Blumenthal and Meyer write in their first scenario that the valued functions traditionally performed by academic medical centres will be broken up and parcelled out to other institutions that demonstrate that they can perform the functions as well or better. A second scenario is that academic medical centres will separate into two distinct classes: a small group of supertertiary institutions that concentrate on biomedical research, the training of researchers and sub-specialists and the care of patients with extraordinarily complex conditions; and a much larger group of community-oriented academic institutions that focus on the training of primary care practitioners, research on ambulatory care and health services and the provision of secondary and tertiary care.

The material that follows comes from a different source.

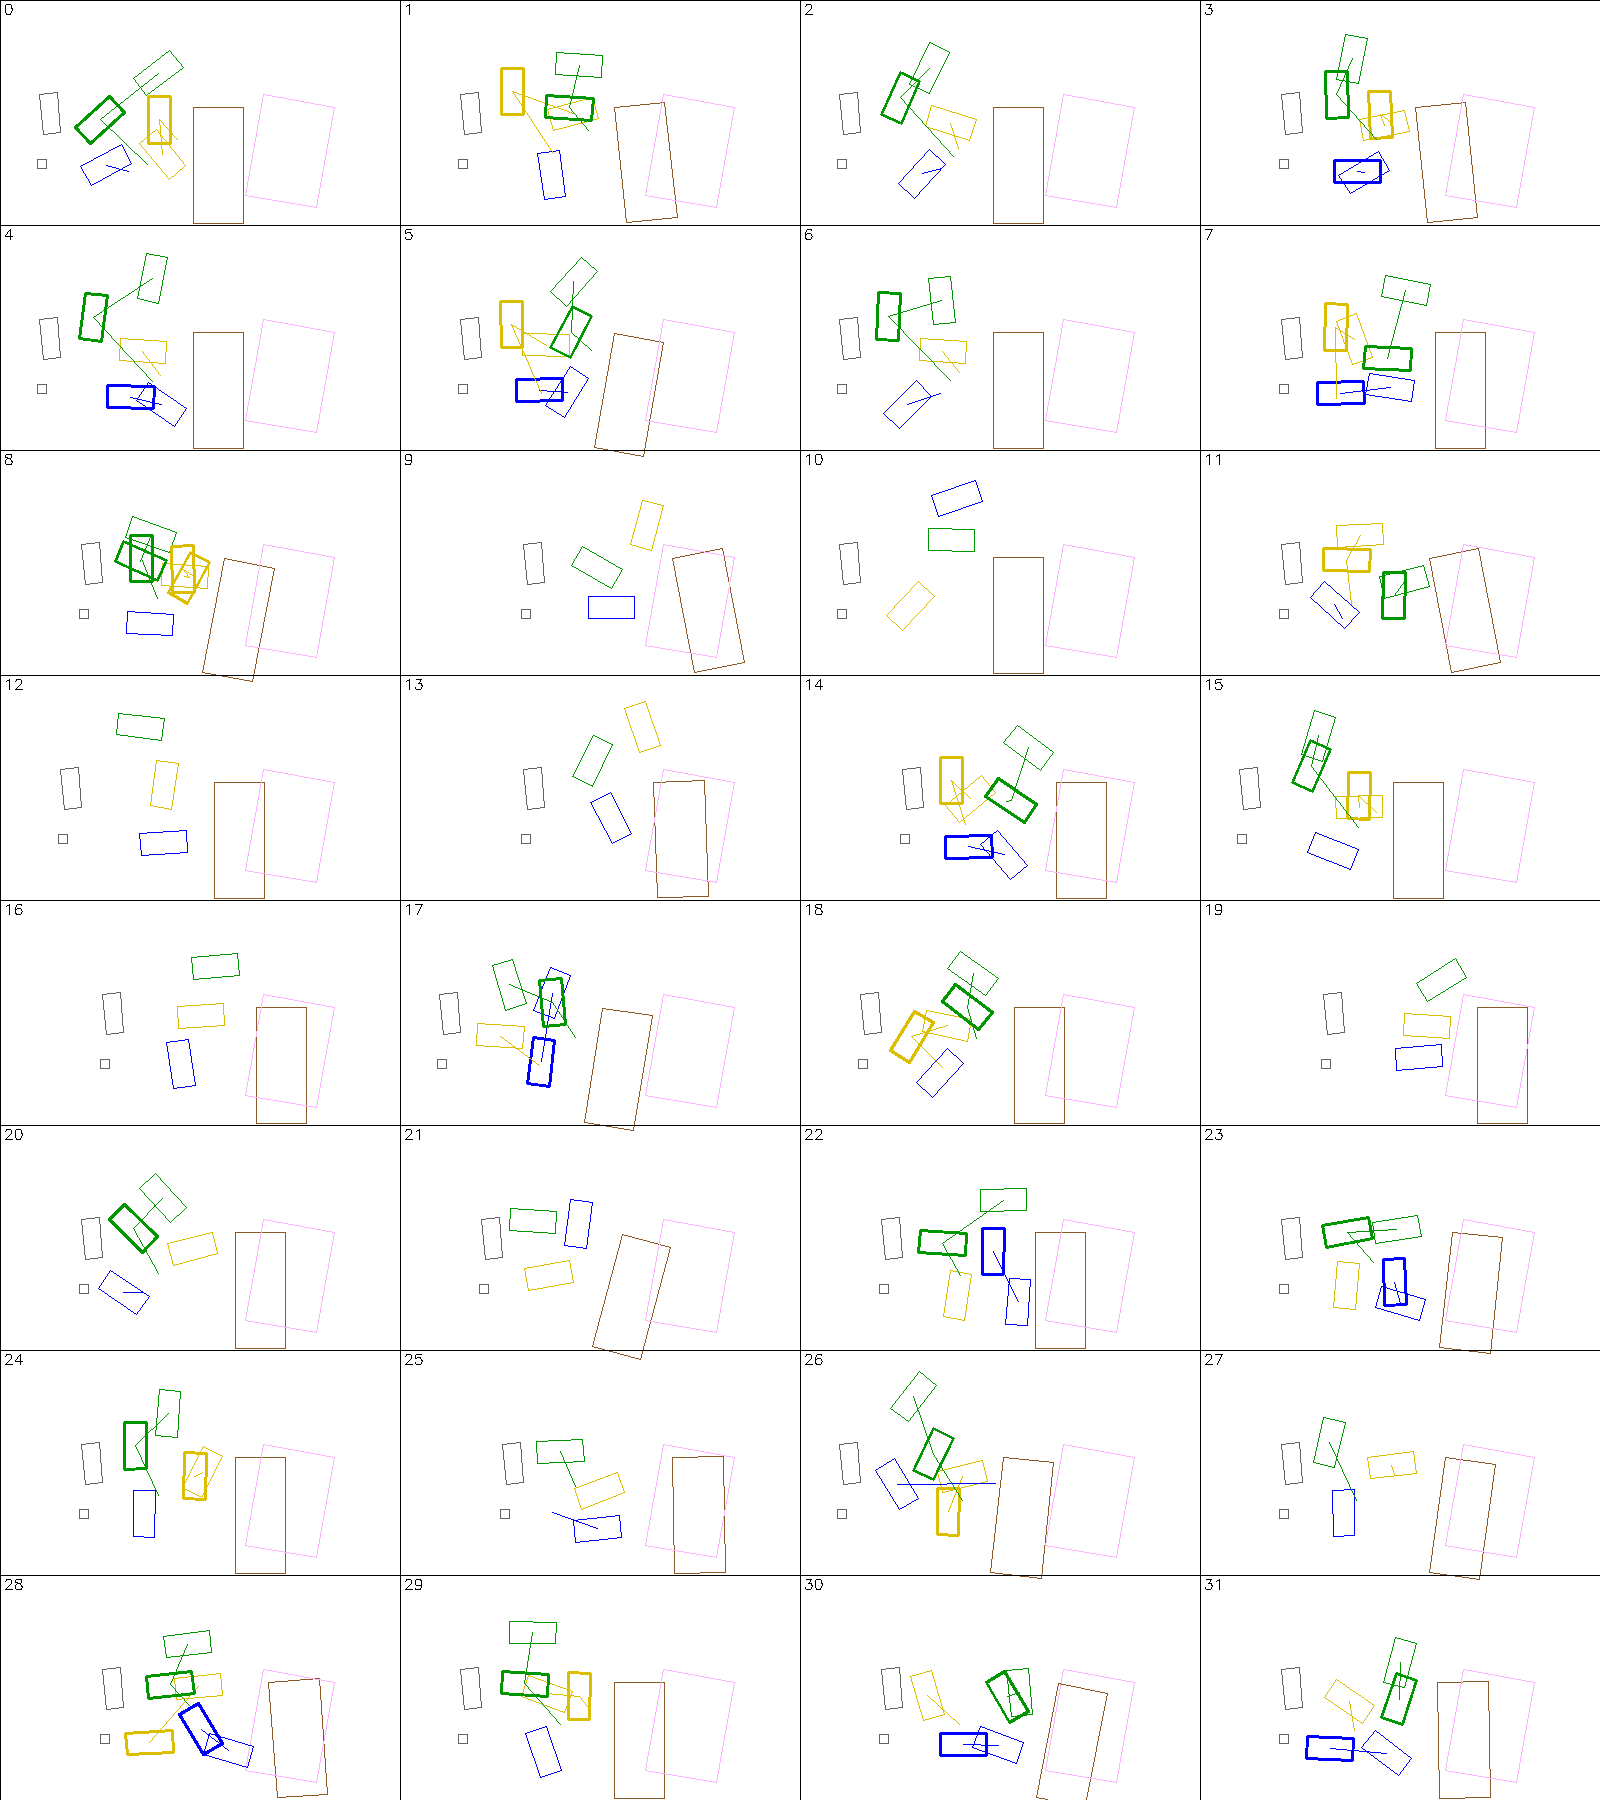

The third possibility, the authors stated, is the change of an academic medical centre in an academic health system. These new entities would embody not only the traditional strengths of academic medical centres, but they would become as adept in health services and outcome research as they have been in biomedical investigation. And to attract a sufficient number of patients, they will achieve previously unimagined efficiency in the delivery of health care.

Although in a different historical context, the University of Amsterdam and the Academic HospitaI in Amsterdam decided in 1994 to establish a complete integration of the medical faculty and the university hospital at the Academic Medical Centre (AMC).

In figure 2 you can see an aerial view of the centre built in the eighties. This integration is almost a carbon copy of Blumenthal and Meyer's third option.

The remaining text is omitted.